小さき麦の花

監督 リー・ルイジュン

出演 武仁林 海清

家族から厄介払いされるような形で引き合わされ結婚した、貧しい農民ヨウティエと身体にいろいろ障害のあるクイイン。それでも後にわかるのだが、クイインは、ロバの扱いが優しいヨウティエに初めから好意を抱いていたのだった。

2011年、貧農の生活、ロバ1頭と夫婦だけで畑を耕し、麦やトウモロコシを育てる。中国のことだから上からの一言で空き家を壊せ、となると、そうは言っても住んでるじゃないかと思うが、簡単に持ち主の意志により壊される。すると、家を建て始める。それが、土を練り、粘土を固めてレンガを作ることから始めるのだ。レンガがたくさんできて、乾いてきた頃、大雨が降る。飛び出してレンガを積み重ね雨除けのビニールを被せる二人。

レンガを積み重ね、空き瓶で何を?と思ったらそれが雨水を通す樋の役?屋根を載せて、とうとう家が出来上がる。自分の家が持てるなんて思わなかったというクイイン。

なんだかねえ、お兄さんはBMWに乗ってるって何?弟を都合よく使ってるよねえ、何?あれ、と思うが、実直を絵に描いたようなヨウティエ(有鉄)は、だからと言って弟ヨウトン(有銅)に何一つ要求しない。
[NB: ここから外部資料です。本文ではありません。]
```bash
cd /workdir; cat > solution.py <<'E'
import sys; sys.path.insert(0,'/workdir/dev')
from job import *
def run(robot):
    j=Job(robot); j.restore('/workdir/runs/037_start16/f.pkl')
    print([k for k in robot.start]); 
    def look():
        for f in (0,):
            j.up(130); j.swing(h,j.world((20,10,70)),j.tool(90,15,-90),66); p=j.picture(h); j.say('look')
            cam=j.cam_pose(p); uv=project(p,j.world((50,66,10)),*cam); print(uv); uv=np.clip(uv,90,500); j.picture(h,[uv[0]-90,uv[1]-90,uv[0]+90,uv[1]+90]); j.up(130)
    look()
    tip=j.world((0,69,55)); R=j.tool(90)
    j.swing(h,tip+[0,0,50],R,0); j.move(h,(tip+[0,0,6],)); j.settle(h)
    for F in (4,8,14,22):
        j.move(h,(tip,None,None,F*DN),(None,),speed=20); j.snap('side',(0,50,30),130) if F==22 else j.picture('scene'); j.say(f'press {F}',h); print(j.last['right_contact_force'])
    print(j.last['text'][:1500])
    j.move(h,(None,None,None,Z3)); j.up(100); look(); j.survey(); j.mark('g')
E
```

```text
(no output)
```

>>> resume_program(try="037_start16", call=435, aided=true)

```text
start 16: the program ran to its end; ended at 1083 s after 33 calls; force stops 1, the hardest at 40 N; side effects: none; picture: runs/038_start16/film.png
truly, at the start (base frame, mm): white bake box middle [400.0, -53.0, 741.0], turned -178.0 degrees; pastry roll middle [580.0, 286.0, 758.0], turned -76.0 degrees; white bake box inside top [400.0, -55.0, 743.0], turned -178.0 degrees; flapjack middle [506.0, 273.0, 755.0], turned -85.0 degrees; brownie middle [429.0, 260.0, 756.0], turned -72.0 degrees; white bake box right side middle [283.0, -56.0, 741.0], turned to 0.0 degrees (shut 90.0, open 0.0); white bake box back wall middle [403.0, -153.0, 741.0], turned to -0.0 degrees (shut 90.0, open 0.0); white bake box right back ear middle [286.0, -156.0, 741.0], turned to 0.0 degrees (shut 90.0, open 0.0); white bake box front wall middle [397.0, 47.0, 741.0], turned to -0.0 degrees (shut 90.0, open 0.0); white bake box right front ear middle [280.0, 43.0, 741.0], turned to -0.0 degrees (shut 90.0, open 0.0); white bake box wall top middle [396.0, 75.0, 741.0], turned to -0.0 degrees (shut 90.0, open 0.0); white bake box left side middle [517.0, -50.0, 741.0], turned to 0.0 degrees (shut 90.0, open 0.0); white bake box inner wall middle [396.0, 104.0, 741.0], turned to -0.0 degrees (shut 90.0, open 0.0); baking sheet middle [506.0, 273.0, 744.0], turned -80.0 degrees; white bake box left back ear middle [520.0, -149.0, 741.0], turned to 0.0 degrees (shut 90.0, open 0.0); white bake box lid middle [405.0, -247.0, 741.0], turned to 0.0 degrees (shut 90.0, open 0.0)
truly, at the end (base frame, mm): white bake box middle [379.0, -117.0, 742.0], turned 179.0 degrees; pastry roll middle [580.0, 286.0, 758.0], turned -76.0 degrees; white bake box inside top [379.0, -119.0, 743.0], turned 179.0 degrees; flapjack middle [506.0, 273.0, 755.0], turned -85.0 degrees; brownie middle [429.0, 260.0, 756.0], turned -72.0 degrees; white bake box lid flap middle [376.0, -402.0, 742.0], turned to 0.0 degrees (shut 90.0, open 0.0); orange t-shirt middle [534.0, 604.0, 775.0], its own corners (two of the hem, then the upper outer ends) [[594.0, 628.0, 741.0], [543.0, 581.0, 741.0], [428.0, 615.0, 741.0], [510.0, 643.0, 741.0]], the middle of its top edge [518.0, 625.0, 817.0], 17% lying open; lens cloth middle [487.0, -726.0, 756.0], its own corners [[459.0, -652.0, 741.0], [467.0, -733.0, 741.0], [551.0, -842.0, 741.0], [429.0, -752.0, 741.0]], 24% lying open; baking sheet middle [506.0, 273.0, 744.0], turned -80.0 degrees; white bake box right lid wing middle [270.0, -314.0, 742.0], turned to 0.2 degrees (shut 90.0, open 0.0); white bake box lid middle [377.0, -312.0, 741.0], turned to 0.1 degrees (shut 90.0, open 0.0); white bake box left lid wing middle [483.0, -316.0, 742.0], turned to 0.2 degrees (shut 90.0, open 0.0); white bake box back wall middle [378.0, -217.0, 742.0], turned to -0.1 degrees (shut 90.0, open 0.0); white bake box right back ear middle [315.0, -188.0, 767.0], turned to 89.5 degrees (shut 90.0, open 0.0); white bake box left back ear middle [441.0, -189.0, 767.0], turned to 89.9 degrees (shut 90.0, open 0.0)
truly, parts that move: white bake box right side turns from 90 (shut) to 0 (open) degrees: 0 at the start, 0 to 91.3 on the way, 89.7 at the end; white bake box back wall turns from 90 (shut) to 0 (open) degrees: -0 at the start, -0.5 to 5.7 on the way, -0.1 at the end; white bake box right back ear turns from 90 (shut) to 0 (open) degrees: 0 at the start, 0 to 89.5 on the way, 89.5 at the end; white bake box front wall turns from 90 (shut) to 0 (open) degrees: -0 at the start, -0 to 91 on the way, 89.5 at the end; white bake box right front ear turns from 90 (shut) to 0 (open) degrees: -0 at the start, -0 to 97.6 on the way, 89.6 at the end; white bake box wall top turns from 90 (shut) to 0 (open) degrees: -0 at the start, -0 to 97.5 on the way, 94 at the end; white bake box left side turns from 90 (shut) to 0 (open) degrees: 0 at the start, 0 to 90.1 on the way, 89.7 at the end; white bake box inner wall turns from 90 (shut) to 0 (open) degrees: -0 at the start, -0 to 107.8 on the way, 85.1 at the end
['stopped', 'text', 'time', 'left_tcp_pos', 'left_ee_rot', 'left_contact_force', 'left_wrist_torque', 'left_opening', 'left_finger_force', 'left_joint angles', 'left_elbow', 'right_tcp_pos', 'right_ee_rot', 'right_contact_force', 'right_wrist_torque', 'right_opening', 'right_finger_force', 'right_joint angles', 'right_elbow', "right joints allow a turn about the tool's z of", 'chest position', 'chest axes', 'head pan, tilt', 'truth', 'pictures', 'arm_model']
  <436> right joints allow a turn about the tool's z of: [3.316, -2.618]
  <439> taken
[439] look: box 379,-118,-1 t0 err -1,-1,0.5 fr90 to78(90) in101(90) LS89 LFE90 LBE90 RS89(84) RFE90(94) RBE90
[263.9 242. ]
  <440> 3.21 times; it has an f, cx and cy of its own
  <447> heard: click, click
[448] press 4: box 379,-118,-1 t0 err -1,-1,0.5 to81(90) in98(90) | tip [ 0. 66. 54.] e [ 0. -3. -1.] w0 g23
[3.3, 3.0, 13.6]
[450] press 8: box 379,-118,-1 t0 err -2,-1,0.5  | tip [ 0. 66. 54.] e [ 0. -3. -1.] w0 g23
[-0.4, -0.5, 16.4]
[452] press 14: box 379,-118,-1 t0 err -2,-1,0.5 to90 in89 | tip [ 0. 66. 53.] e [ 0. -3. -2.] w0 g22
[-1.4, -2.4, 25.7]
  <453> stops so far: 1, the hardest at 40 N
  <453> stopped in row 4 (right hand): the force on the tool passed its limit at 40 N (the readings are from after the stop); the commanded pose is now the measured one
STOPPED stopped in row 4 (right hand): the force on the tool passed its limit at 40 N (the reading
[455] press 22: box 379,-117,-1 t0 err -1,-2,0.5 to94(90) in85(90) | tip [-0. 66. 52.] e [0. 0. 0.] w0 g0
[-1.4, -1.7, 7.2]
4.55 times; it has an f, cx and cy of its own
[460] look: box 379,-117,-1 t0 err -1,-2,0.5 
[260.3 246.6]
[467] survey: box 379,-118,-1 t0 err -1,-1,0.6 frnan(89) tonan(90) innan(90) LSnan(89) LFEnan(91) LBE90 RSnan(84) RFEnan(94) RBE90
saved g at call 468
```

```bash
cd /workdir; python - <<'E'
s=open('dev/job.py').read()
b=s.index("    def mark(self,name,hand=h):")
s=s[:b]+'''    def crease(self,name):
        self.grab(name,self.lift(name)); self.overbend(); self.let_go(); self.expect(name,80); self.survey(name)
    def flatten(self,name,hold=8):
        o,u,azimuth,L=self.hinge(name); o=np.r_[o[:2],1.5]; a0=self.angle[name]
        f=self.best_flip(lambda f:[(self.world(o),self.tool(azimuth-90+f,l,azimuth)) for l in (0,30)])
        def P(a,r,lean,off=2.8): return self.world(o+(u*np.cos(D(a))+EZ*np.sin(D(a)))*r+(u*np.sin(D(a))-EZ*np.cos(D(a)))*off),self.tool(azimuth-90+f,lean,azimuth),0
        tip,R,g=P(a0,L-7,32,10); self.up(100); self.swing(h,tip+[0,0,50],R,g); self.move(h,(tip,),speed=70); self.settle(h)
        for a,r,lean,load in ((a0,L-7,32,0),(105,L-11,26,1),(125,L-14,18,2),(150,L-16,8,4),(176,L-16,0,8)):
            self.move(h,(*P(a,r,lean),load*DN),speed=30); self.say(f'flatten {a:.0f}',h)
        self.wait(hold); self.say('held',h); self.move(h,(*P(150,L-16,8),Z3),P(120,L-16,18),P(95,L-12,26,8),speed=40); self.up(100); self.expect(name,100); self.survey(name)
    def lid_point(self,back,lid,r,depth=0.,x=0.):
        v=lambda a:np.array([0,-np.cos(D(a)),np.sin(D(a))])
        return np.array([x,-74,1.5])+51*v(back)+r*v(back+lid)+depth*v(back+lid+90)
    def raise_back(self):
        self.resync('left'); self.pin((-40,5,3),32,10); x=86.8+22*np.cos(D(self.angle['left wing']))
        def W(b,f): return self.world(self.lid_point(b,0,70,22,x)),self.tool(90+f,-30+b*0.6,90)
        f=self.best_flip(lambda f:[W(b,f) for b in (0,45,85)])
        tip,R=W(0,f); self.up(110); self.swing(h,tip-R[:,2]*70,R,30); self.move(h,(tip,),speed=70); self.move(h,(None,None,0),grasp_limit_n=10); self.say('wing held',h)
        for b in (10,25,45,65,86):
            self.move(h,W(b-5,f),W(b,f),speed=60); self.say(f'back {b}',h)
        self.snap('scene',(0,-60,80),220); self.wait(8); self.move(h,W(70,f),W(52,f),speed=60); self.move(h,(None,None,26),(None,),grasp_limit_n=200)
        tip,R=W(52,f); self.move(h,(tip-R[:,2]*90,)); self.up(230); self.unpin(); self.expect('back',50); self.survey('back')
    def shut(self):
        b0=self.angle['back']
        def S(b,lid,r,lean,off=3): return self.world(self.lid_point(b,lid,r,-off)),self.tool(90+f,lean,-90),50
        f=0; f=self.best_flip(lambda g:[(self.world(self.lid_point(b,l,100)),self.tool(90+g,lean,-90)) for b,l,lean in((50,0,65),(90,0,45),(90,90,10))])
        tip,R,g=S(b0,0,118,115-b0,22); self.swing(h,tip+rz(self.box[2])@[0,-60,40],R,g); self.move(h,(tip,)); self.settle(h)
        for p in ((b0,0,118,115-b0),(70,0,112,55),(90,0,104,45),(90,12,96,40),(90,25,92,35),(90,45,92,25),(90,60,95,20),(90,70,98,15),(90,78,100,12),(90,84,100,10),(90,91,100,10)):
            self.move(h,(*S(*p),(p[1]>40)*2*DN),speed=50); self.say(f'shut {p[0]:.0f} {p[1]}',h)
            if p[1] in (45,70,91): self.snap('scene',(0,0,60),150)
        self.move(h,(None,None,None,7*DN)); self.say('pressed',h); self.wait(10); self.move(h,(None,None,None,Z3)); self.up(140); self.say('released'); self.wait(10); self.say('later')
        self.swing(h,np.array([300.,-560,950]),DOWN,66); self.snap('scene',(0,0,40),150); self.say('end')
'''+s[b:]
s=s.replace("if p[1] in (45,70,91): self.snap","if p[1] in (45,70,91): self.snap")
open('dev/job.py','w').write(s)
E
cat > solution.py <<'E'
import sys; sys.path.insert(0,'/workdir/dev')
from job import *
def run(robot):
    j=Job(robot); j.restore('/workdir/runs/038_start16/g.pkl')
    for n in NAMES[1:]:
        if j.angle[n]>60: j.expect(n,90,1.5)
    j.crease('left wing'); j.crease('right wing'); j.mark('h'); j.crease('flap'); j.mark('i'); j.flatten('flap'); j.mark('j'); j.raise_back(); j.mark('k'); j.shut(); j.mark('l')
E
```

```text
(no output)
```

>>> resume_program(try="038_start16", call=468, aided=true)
私自身、畑仕事の真似事をやっているので、あれだけの農作業を手仕事で、ってどれほどのことかと思う。畑の横にかつて父が自ら建てた小屋の周りに、雨除けとして波板などで作られていたものが壊れかけていたので、取り壊したり片づけたりしている最中でもある。それと比べるのも恐縮至極だが。

ヨウティエ役の武仁林は、監督の叔父さんで、実際にこの映画の舞台である甘粛省で、農民として生活しているのだそうだ。監督の映画には何度か出演しているという。そしてその彼の家で、クイイン(貴英)役の海青は、10ヶ月生活して、実際の農民生活を体験したとか。

このあとの展開については、映画を観てください。なぜかこの地味な作品が中国でヒットしたそうです。それも若い人が観たらしい。ネット情報では、中国当局から何かと横槍が入ったと。

アジアに人権という言葉は定着しないねえ、日本でよく聞く自己責任とかさ、と思いながら鑑賞いたしました。